Our story is simple: we are in the 1750s amidst what certain academics believe to be some of the greatest missionary activity in the history of Catholic Church. The story, which makes perfect sense from first to last, lacks only the coherence of fiction – which is, in fact, its strongest quality. In the beginning a man is pushed down a stream on a cross, completely at the whims of nature, of God himself who will do with him what He will. As his body, still alive, wends its way through the rapids, we know that he will cascade over an endless cliff of water and from this perch we shall see the establishment of something much greater and higher. The man turns out to be a Jesuit priest, and the waterfall comes under the aegis of these people in the jungles of Paraguay. Despite this ominous introduction, we sense no evil, and shortly thereafter a replacement Jesuit is found in Gabriel (Jeremy Irons) who has on his side a consort of brothers and irrefragable faith. Gabriel climbs – slowly and with the lushest of backgrounds – the mountain from which his Jesuit colleague just tumbled, and he clambers up with one end in mind: the reduction must be reestablished for the good of the Guaraní people, whom he comes to adore, and, ultimately for the good of the brothers as well. Barefoot and exhausted, he gains the summit, rests upon a rock, and there takes out a long thin package. He does not unravel food or a weapon, man's two crutches, but a flute. His music attracts the natives, who initially act as we might expect them to act, and then assume a quiet dignity and gentleness of movement that do not distinguish them from their European brethren. Soon Father Gabriel has a new home, and the Jesuit reduction is on track to convert more souls to the way of the Lamb.
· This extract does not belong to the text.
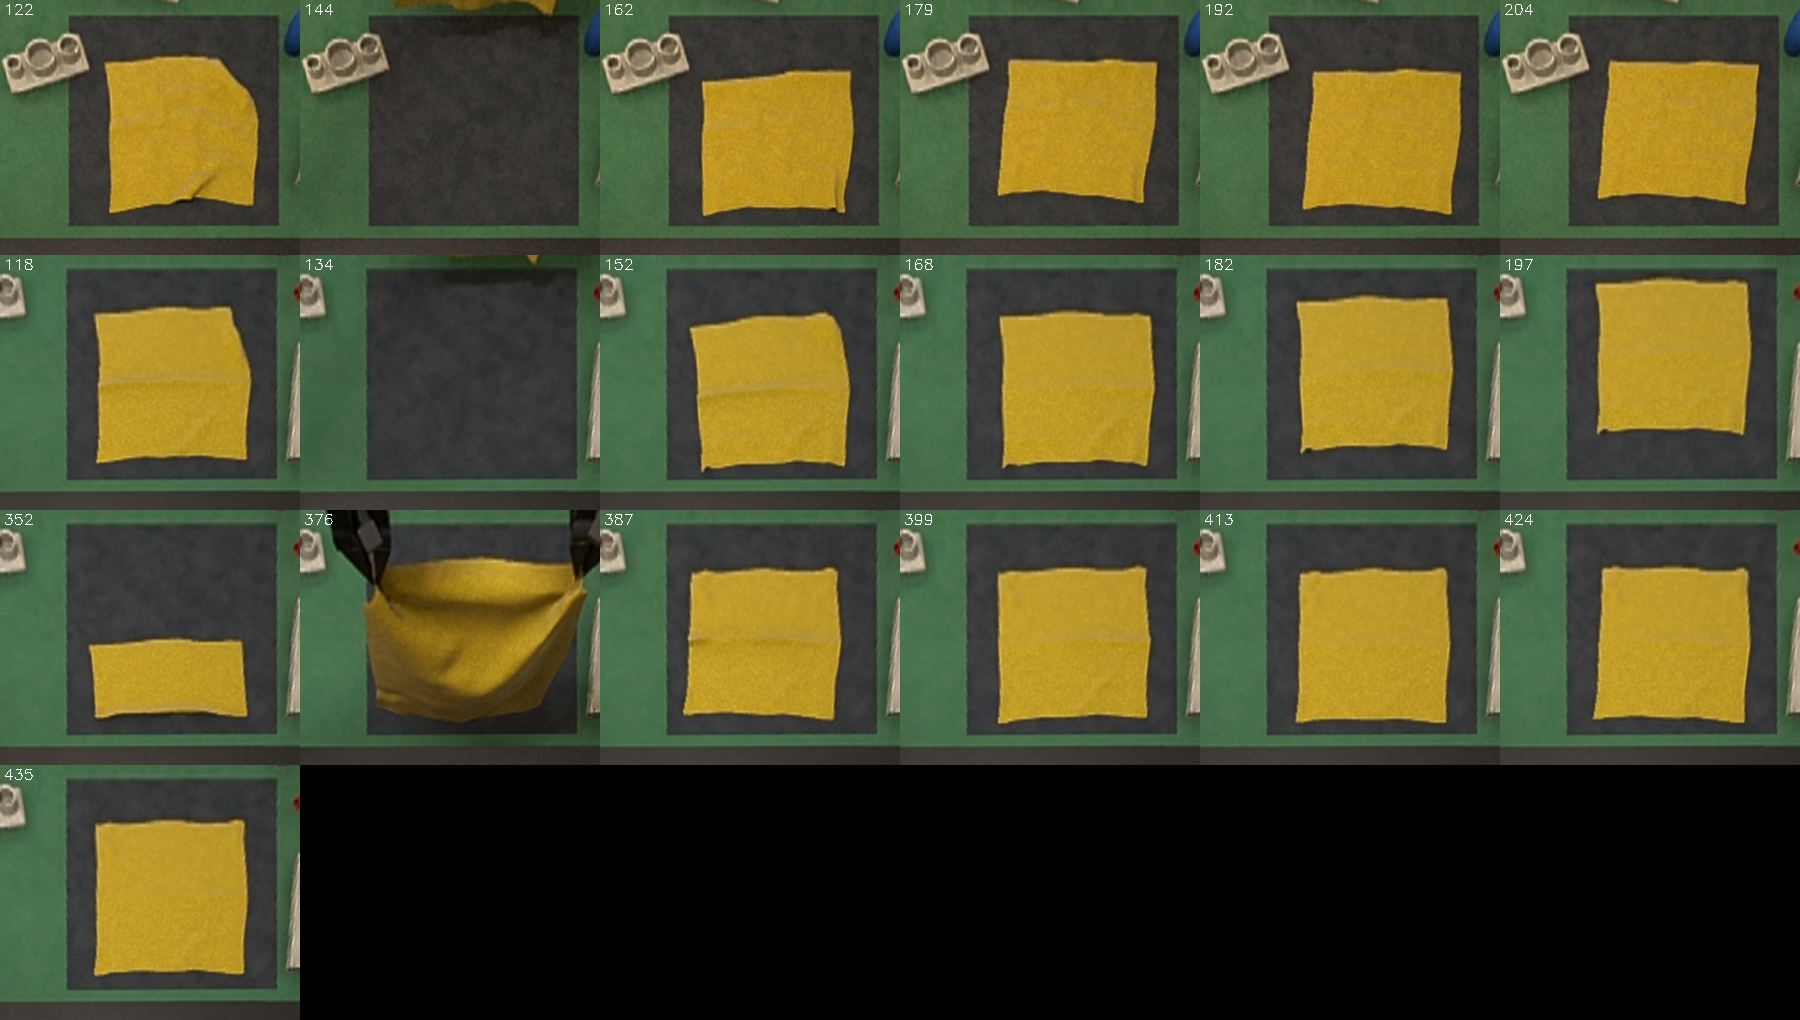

Is this imperialism? Most certainly. But it is imperialism performed in such an innocuous manner that we wonder who is converting whom. Peace between peoples of astonishingly divergent origin who can coexist and even thrive together should always be lauded. So it is hardly surprising when Gabriel is summoned to tend to Rodrigo Mendoza (Robert de Niro), an incarcerated slave trader and mercenary who exemplifies what schoolchildren learn about Spanish and Portuguese conquistadors and their scions. His world is the opposite of that of the monks: he enjoys wine, women, luxury and servants; he rides on steeds that would terrify anything on two legs; and he wears a countenance that suggests he usually gets what he wants. There is one exception to that rule, a young woman called Carlotta, who ends up madly in love with Mendoza's brother Felipe (an emaciated Aidan Quinn). One evil eve after being verbally jilted by Carlotta, Mendoza finds the two in bed and Felipe falls into the despicable trap of duelling a man who has neither qualms nor rules for meting out vengeance. The brothers clash, the inevitable occurs, and the next time we see the normally slick-haired and stylish Mendoza is as a ragamuffin prisoner sitting on some hay. "He has not seen anyone in six months," Gabriel is warned by another priest, "I think he wants to die." But Gabriel has seen many repulsive sinners in his life, and he asks unhesitatingly whether this penance is remorse, to which Mendoza replies that "there is no penance hard enough for me." They talk further, decide on a plan for the expiation of his horrible crime (contained in part within a magnificent scene by that same waterfall), and Mendoza sheds his previous titles and becomes, after reading chapter thirteen of this epistle, a brother in the Jesuit order.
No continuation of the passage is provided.